Under current law, that trade-off is scheduled to be phased out by 2014 for
military retirees with more than 20 years of service and a disability rated at
50 percent or higher by the Department of Veterans Affairs.

"We have a responsibility to support the fighting men and women," said Rep. G.
K. Butterfield (D-N.C.). (Alan Campbell - AP)
"We have a responsibility to support the fighting men and women who put their
lives on the line to protect our way of life," Butterfield said in a written
statement. His provision would allow military retirees who served for at least
20 years, and who are rated as both 60 to 90 percent disabled and unemployable,
to collect their full VA disability and military retirement benefits at the same
time beginning Oct. 1, 2009.
That group includes about 30,000 retirees, according to the Congressional Budget
Office, which estimated the cost of the change at $164 million over five years.
Senate Minority Leader Harry M. Reid (D-Nev.) is preparing an amendment that
would match the House provision, said his spokeswoman, Tessa Hafen. Hafen said
Reid, like Butterfield and other lawmakers of both parties, would prefer to
eliminate the offset right away if they could. "The goal is always 100 percent,"
she said.
"He tries for a step at a time." The political jockeying over the issue, known
as "concurrent receipt," has been an annual affair on Capitol Hill in recent
years. Proponents of changing the system argue that disability compensation and
retirement pay address two different issues, and that denying veterans the full
benefit of both shortchanges their service and sacrifice. Other critics say that
some veterans are seeking more than their fair share, and that the issue is more
nuanced than military retirees and their advocates let on.

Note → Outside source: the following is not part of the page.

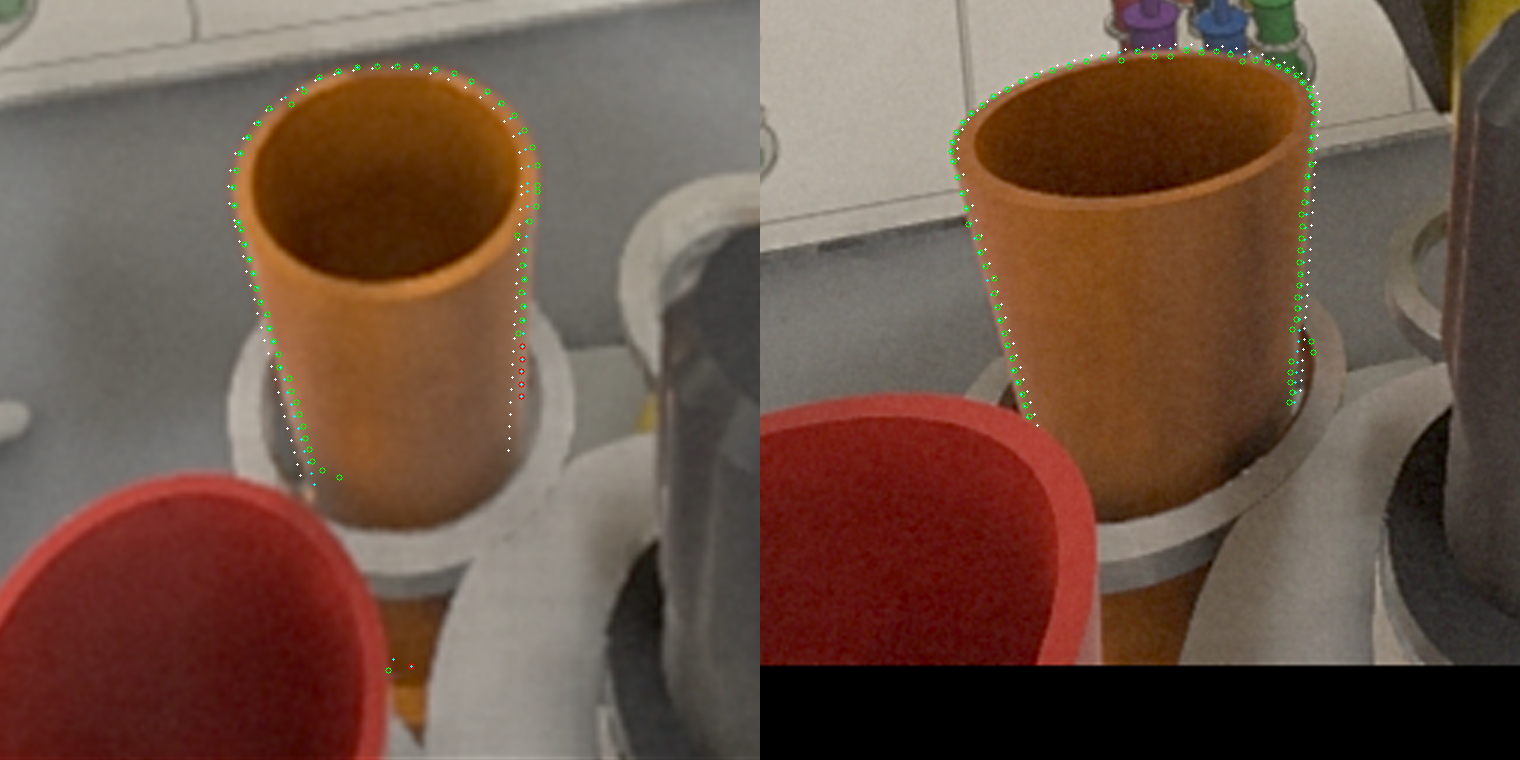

In 2003, lawmakers agreed to eliminate the offset over a 10-year period for
about 200,000 veterans who have 50 percent or higher VA disability ratings and
served for 20 years or more. Last year, Congress decided the most severely
injured among that group, those rated 100 percent disabled by the department,
should not have to wait. They began collecting full disability and retirement
pay in January. But other veterans who say they have similar medical problems
and years of service say that they were left out.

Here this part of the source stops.